While it has become newly relevant, we've been on this beat for years now.
The seductive notion that it is only our failure to dream big which is holding us back from the glorious future we've long been promised is dangerous- - it leaves us vulnerable to fools and con men - - and it is at odds with the historical record and the way technology advances.
The stories that techno-optimists tell us and themselves are mostly half true at best. They didn't laugh at the Wright brothers. If you go back and read the press coverage in places like Scientific American before the breakthrough at Kitty Hawk, you'll see that, though they weren't the front runners, people were taking them quite seriously, and the skepticism that came immediately after their first flight was pretty much entirely due to their own decision to be highly secretive with their first flights.
Nikolai Tesla did not die in poverty and obscurity because his ideas were too innovative and people couldn't recognize his genius. Tesla was a huge celebrity and more than a bit of a Fame whore with celebrities like Mark Twain touring his laboratory. Tesla died broke because he blew all of his and his investors money on a plan for wireless transmission of power over considerable distance which was a terrible idea at the time and remains unworkable to this day.
Then we get to the all-time favorite dare to dream story, the moonshot. The standard story goes something like this...
The idea of a manned lunar mission seemed out of reach, at least for decades, but then the Bold and charismatic young John F Kennedy made a commitment and gave a speech that inspired the nation to embrace what was possible. It was thanks to that moment of inspiration that man walked on the moon just a few years later.
Pretty much everything in that story is largely false.
Though Kennedy's timeline was aggressive, it was not seen as impossible.
I think we have reversed the symbolic meaning of a Manhattan project and a moonshot. The former has come to mean a large, focused and dedicated commitment to rapidly addressing a challenging but solvable problem. The second has come to mean trying to do something so fantastic it seems impossible. The reality was largely the opposite. Building an atomic bomb was an incredible goal that required significant advances in our understanding of the underlying scientific principles. Getting to the moon was mainly a question of committing ourselves to spending a nontrivial chunk of our GDP on an undertaking that was hugely ambitious in terms of scale but which relied on technology that was already well-established by the beginning of the Sixties.
From The conquest of space by Willy Ley 1949 [emphasis added]
Then, of course, there is the possibility of using atomic energy. If some 15 years ago, a skeptical audience had been polled as to which of the two "impossibilities" – – moon ship and large scale controlled-release of atomic energy – – they considered less fantastic, the poll would probably have been 100% in favor of the moon ship. As history turned out, atomic energy came first, and it is now permissible to speculate whether the one may not be the key to the other.
Nor is there any evidence that the speech, while undoubtedly brilliantly written, actually moved the needle.
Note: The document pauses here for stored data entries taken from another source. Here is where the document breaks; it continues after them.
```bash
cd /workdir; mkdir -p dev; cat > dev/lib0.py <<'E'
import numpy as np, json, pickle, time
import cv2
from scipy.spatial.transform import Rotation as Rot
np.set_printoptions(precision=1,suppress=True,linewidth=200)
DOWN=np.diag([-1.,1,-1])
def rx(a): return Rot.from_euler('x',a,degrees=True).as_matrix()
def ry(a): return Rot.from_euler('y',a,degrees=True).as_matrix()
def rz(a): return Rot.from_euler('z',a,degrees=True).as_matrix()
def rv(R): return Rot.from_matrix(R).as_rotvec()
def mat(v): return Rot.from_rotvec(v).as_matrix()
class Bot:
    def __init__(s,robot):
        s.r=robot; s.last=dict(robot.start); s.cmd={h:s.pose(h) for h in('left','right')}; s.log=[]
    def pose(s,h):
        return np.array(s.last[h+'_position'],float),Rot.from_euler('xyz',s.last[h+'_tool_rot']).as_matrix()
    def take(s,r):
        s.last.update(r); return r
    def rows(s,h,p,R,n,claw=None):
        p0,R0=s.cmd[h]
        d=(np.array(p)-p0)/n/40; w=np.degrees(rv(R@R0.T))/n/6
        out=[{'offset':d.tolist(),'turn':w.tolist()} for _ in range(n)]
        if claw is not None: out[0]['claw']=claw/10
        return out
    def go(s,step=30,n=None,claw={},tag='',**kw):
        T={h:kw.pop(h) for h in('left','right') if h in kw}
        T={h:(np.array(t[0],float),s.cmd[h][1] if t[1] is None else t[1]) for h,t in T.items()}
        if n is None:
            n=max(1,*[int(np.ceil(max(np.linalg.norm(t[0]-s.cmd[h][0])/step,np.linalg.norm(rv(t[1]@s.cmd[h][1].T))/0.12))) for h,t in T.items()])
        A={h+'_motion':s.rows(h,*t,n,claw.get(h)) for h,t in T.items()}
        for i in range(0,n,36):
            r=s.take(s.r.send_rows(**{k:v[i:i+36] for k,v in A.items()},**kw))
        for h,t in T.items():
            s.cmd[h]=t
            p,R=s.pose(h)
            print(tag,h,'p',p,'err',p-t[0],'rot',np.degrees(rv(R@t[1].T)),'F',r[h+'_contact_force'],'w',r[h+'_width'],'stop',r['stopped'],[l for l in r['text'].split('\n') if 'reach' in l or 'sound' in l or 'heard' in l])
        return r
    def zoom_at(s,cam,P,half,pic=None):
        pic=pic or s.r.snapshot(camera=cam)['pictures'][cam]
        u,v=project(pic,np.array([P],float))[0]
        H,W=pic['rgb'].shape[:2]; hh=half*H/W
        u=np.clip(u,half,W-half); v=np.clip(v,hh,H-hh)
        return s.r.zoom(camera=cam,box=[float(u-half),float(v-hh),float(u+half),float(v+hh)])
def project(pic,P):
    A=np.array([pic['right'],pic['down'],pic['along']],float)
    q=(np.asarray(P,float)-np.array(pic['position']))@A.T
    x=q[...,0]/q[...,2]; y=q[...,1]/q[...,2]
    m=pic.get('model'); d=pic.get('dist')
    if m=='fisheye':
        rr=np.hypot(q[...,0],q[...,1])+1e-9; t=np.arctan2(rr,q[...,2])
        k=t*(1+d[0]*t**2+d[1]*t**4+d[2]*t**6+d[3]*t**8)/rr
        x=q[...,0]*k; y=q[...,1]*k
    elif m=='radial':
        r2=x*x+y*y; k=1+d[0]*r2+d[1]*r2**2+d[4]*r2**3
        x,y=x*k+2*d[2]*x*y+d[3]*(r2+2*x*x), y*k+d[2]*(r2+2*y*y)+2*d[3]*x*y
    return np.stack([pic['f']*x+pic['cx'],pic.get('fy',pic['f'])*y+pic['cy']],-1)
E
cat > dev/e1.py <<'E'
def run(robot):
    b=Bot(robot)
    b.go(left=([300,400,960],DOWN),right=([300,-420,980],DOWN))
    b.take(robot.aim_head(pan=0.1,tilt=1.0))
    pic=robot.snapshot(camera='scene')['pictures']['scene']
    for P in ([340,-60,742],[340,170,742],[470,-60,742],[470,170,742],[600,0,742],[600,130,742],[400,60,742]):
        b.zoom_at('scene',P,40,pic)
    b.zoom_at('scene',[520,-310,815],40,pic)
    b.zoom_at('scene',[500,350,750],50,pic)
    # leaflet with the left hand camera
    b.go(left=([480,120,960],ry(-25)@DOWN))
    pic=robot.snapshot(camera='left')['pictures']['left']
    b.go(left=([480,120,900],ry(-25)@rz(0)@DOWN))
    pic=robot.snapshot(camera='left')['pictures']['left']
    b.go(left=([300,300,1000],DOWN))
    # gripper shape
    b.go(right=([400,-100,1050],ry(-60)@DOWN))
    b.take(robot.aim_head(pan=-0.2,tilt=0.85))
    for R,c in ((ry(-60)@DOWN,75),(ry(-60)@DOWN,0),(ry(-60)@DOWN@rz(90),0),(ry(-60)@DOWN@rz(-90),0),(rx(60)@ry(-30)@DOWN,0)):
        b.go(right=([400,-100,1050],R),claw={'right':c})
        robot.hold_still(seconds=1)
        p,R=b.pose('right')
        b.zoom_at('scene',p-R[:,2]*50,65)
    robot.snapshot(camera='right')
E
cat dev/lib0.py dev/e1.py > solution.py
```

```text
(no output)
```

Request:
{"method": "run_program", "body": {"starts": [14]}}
Paul Burka, the executive editor of Texas Monthly magazine, a Rice alumnus who was present in the crowd that day, recalled 50 years later that the speech "speaks to the way Americans viewed the future in those days. It is a great speech, one that encapsulates all of recorded history and seeks to set it in the history of our own time. Unlike today's politicians, Kennedy spoke to our best impulses as a nation, not our worst. " Ron Sass and Robert Curl were among the many members of the Rice University faculty present. Curl was amazed by the cost of the space exploration program. They recalled that the ambitious goal did not seem so remarkable at the time, and that Kennedy's speech was not regarded as so different from one delivered by President Dwight D. Eisenhower at Rice's Autry Court in 1960; but that speech has long since been forgotten, while Kennedy's is still remembered.
As best I can tell from a google search, the speech didn't seem to attract that much coverage, and almost all of that was focused on the proposed spending increase.
Even in the write-up in the student paper of the university that hosted the event, the part about going to the moon "in this decade" went unnoticed.
I hate to spoil a thousand perfectly good TED Talks, but the actual immediate impact of this admittedly great speech appears to have been virtually nonexistent. People paid it little attention at the time and even less to its inspirational passages, with the Apollo program remaining largely unpopular through most of its duration.
The actual story of the Apollo Program starts with the cold war mixed with American politics and the good fortune to have D.C.'s most vocal advocate for manned space exploration suddenly become president in 1963 just as the political costs were starting to add up.